Lemme re-iterate my prior point.
Of course this is a gradual process. Maybe I will be content with much less. But every game I have played so far has left me straining at the rails. I just want the rails to disappear so far into the obscure corners of the game I don't see them anymore in casual play.
Me too.

My beef is that in the games I played as a teen, most had really on-the-rails plots and also really crappy, pixelated 2d graphics.

In the 20-25 years since then, we have reached the stage where the pixelation has nearly disappeared into the background. Yes, of course when it comes right down to it every graphic ever is composed of pixels, but nowadays you only see them if you screen cap and magnify or otherwise go specifically looking for them. The general illusion of nonpixelation is pretty damn good in graphics today.

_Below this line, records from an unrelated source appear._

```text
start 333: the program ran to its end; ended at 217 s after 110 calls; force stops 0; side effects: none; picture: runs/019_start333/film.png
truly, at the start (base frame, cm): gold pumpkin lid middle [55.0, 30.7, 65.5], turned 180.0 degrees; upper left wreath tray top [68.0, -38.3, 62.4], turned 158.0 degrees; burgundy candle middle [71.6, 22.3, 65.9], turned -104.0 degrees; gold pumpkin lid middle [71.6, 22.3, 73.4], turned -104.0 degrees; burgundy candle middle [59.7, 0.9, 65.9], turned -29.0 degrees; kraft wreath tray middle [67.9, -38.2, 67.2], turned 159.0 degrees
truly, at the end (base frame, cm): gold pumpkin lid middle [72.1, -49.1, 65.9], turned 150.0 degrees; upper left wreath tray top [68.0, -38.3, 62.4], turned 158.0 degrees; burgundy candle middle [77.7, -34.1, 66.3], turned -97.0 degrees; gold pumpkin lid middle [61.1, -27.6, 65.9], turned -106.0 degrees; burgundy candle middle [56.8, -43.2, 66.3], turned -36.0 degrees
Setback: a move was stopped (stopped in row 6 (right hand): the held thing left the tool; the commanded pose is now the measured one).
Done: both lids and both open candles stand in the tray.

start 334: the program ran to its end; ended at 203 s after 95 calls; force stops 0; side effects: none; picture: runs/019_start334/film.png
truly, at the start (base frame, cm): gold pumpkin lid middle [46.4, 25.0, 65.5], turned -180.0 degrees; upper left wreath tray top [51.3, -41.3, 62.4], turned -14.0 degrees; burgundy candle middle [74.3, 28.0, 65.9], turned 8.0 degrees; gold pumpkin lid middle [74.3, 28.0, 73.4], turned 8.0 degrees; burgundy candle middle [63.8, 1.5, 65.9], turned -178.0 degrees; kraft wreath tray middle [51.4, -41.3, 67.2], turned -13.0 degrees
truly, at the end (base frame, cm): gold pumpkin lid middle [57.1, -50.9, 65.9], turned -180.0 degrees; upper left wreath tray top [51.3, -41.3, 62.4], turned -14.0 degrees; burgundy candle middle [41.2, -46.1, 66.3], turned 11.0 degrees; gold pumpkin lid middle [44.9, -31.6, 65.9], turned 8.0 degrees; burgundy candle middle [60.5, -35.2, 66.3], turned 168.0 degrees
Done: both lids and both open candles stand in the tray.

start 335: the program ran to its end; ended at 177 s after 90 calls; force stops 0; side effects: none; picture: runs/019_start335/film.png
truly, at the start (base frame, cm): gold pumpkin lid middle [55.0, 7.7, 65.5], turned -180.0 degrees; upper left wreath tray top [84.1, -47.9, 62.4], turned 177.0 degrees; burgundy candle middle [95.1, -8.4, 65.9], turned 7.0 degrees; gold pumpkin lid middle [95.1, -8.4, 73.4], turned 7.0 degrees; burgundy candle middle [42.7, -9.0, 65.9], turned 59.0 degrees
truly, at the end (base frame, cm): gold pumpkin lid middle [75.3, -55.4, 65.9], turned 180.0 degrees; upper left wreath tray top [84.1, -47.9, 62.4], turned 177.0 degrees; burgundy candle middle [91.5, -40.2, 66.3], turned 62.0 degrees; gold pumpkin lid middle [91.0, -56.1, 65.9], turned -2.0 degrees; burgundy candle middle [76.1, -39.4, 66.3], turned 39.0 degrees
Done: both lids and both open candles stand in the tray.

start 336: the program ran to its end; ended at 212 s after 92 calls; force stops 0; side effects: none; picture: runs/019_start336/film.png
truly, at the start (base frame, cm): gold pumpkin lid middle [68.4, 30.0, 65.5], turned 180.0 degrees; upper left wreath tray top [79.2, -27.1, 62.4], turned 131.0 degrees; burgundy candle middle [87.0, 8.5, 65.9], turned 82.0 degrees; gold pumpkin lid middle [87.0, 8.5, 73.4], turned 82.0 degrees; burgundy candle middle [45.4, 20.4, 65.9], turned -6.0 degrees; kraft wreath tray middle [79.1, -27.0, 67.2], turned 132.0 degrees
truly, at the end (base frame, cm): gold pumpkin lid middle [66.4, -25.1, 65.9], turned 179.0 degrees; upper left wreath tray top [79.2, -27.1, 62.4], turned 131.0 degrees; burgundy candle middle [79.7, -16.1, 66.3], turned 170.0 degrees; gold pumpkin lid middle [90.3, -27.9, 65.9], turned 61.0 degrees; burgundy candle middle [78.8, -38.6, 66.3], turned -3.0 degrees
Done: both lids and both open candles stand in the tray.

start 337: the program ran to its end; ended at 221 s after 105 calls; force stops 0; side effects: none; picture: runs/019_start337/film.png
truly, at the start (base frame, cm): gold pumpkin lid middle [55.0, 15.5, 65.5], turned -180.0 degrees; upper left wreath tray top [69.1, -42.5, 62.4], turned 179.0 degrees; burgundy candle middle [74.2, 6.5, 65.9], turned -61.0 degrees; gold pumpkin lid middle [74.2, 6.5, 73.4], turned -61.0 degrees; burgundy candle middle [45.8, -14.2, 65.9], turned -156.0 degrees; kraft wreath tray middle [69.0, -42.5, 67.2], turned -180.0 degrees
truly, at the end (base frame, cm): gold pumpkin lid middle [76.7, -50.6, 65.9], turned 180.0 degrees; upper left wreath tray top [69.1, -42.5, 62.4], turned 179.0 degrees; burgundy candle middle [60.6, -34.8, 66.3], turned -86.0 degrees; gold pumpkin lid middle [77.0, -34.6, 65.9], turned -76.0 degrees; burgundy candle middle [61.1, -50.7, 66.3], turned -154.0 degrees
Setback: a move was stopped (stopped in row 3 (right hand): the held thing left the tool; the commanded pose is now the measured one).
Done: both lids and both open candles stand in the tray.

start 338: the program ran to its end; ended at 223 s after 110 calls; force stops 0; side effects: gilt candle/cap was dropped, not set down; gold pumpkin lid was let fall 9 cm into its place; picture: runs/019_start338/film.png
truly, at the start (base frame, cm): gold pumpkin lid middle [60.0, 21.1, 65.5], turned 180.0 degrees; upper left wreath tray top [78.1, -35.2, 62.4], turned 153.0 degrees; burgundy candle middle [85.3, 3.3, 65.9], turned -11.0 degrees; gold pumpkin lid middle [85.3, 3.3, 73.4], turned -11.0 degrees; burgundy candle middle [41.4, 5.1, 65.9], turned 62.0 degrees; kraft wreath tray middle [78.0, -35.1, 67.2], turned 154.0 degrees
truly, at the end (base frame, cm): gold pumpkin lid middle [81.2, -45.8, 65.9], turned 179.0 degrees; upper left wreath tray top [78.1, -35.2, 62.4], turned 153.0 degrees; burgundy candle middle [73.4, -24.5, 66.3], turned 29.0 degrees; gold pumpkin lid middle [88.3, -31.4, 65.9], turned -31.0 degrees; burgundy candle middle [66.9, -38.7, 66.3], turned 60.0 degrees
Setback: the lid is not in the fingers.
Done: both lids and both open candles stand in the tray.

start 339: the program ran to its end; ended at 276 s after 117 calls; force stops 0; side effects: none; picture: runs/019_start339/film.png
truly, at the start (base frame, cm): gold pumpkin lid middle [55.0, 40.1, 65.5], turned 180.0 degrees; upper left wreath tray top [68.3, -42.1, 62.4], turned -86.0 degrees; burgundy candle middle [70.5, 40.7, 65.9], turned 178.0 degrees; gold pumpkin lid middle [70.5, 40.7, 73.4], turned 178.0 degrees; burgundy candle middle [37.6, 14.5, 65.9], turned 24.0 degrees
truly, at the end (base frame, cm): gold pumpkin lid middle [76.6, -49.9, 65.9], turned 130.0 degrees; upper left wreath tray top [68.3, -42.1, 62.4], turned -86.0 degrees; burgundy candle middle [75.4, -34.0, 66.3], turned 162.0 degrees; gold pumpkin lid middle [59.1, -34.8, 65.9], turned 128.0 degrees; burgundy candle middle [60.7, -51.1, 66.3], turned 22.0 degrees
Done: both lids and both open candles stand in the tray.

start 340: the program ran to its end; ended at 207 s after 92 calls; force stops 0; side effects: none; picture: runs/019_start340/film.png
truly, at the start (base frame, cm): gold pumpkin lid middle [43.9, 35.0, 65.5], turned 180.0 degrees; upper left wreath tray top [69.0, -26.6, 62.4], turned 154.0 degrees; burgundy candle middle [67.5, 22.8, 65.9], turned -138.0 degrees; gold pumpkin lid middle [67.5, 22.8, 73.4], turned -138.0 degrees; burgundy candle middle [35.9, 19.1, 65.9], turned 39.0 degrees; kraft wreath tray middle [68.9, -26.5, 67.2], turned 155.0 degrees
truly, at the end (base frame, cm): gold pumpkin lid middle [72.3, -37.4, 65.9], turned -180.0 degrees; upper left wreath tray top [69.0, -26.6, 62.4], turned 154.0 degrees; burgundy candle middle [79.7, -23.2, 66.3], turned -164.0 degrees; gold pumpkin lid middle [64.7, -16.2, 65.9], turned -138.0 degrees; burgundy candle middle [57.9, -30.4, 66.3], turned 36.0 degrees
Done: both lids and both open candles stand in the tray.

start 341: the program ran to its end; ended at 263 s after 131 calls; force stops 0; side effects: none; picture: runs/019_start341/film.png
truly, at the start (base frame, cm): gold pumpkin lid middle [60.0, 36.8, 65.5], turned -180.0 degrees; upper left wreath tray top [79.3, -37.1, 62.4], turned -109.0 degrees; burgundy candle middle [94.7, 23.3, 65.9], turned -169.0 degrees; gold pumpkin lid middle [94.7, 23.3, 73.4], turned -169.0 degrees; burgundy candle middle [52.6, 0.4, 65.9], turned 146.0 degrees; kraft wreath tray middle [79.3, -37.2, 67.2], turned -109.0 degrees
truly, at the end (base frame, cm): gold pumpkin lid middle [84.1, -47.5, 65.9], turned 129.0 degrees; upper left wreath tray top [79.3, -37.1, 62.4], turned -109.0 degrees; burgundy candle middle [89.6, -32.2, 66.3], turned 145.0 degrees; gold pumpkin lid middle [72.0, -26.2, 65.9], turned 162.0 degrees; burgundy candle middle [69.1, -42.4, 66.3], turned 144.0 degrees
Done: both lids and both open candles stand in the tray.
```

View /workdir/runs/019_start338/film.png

In the 20-25 years since then, we have reach the point where the plots remain almost exactly as much on the rails. There have been some minor advancements with the inclusion of convo trees and loyalty meters and such, but nowadays most games are really still as linear as the games I played back in the goddamned 64k dark ages. Had anywhere near as much effort and resources been put into developing non-linear settings as has been put into other areas of such games, we would have much more immersive, dynamic, less-linear worlds in computer RPGs today. We don't have anything close. And yes, of course, when it comes right down to it the nature of any pre-built adventure (such as a computer program) means that all possible adventure paths and choices will have to be "on the rails" - but one could damn sure work to provide a better illusion of open choices than we have now.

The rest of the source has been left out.